Raimundo decide partir para Salvador, onde se emprega como jardineiro,
consegue uma bolsa de estudos para estudar contabilidade. Termina um
filme, começa outro. Sem mais nem menos, os anos se passam e
Carla já é adulta, bem diferente da menina do começo
do filme (a única coisa em comum é que continua dançando
e continua descalça, e este último detalhe é para
que não esqueçamos a sua condição de Cinderela).
Em pouco tempo, seu talento para dançar é descoberto e
ela consegue a fama e a prosperidade. Tudo muito ligeiro, porque logo
se percebe que o filme (o diretor, na realidade) quer se desvencilhar
o mais rápido possível do tom "documental" do
início para assumir seu compromisso com o conto de fadas prometido
aos espectadores. Se havia alguma plausibilidade na atuação
dos atores no início, ela é expulsa inapelavelmente pela
escalação de não-atores viscerais que soletram
suas falas e, sobretudo, pela canastrice autocaricata de Perry Sales,
o empresário que conduz Carla Perez aos píncaros do estrelato.
Sem levar em consideração
se Cinderela Baiana é um exemplo significativo do cinema
popular da década de 90, é curioso perceber como se manifesta
num filme explicitamente "oportunista", no sentido positivo
(se houver) da palavra, o que eu chamaria de "emulações
do documental". Não vou discutir a "sinceridade"
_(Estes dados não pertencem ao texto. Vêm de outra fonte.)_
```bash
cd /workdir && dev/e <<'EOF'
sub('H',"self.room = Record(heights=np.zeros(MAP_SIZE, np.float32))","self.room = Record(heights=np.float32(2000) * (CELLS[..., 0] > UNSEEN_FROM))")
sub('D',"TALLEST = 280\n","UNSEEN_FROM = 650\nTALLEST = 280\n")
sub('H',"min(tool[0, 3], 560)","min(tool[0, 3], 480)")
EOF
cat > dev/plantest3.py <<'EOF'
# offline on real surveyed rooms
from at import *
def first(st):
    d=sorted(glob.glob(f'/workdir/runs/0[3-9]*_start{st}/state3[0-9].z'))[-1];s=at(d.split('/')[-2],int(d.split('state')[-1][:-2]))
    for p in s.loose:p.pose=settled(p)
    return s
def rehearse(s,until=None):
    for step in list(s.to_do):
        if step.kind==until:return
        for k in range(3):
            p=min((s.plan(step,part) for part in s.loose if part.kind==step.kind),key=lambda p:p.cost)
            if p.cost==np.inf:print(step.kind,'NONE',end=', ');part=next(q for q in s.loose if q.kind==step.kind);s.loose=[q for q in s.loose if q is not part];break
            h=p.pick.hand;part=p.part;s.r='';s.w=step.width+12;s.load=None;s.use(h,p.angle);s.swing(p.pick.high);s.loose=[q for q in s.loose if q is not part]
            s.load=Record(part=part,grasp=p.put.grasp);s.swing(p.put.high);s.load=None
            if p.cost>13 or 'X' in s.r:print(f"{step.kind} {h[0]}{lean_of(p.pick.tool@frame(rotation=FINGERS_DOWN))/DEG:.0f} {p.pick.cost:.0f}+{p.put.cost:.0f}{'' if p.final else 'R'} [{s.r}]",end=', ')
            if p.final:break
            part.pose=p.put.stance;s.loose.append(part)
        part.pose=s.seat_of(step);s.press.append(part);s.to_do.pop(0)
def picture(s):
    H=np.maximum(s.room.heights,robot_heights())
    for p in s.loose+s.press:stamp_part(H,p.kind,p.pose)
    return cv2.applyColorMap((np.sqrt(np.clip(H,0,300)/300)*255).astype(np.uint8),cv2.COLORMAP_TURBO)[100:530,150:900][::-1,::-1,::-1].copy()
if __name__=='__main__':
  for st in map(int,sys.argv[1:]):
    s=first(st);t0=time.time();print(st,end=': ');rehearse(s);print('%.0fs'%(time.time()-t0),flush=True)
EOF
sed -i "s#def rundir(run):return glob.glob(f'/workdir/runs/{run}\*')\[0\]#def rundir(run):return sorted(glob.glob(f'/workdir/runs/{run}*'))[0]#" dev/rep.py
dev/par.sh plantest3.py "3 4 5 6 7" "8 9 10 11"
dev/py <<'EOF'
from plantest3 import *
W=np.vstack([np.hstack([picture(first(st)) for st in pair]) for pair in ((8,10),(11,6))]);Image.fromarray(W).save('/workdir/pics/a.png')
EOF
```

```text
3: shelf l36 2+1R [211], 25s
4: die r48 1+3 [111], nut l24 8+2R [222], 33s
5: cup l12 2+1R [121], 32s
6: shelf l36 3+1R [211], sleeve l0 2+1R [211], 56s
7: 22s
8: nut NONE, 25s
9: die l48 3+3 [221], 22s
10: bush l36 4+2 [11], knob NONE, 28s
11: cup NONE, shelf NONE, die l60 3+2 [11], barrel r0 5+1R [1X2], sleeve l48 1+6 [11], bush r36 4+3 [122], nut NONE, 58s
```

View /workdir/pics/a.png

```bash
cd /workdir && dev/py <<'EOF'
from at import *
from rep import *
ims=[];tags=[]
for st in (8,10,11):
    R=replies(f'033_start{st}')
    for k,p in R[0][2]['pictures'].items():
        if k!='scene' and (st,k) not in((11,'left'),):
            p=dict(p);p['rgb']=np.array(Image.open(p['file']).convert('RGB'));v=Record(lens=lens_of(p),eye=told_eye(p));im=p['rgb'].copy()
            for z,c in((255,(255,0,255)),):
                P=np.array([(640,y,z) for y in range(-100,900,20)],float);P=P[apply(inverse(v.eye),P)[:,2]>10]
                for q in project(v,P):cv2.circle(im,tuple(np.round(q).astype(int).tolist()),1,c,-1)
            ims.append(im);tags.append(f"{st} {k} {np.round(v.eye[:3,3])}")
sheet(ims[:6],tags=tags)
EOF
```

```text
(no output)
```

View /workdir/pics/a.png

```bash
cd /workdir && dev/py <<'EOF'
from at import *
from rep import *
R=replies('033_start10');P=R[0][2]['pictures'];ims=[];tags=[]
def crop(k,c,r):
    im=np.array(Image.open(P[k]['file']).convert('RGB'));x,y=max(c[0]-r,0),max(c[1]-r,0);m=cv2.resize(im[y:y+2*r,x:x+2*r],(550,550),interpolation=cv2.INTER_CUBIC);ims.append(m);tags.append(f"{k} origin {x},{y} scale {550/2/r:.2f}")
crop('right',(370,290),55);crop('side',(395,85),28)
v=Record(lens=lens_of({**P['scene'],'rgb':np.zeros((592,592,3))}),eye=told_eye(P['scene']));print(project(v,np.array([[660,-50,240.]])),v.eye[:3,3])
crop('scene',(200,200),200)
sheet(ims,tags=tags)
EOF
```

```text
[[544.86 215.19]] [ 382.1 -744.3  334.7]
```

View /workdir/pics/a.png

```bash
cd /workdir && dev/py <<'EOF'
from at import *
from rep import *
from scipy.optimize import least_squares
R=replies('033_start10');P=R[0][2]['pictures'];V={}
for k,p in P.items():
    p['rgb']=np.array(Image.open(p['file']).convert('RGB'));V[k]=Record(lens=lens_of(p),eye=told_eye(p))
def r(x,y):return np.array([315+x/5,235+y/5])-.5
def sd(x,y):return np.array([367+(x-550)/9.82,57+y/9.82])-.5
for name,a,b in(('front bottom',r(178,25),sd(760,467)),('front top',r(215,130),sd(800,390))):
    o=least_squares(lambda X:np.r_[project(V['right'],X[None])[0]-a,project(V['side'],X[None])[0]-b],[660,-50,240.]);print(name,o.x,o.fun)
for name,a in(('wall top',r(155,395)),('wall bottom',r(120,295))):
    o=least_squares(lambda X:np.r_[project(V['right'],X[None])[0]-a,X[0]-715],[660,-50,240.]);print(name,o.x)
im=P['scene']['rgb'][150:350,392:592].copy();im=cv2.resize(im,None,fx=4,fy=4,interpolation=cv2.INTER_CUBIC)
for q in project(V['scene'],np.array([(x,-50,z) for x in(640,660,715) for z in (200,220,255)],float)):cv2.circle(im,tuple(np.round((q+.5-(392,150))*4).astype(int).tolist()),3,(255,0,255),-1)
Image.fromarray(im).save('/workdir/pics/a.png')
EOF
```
desta representação nem questione a existência de
uma assintonia total entre a atitude documental consciente e sua mera
emulação utilitarista. Quero chamar a atenção
para a existência de uma certa ética documental em retratar
certas realidades sociais e geográficas do país que contamina
o cinema de ficção nos anos 1990. O inusitado é
verificar como nem o cinema mais popular, desprovido de quaisquer ambições
estéticas ou sociais, feito rápida e improvisadamente
para tirar proveito de uma demanda específica, de que é
exemplo Cinderela Baiana, escapou a esta emanação.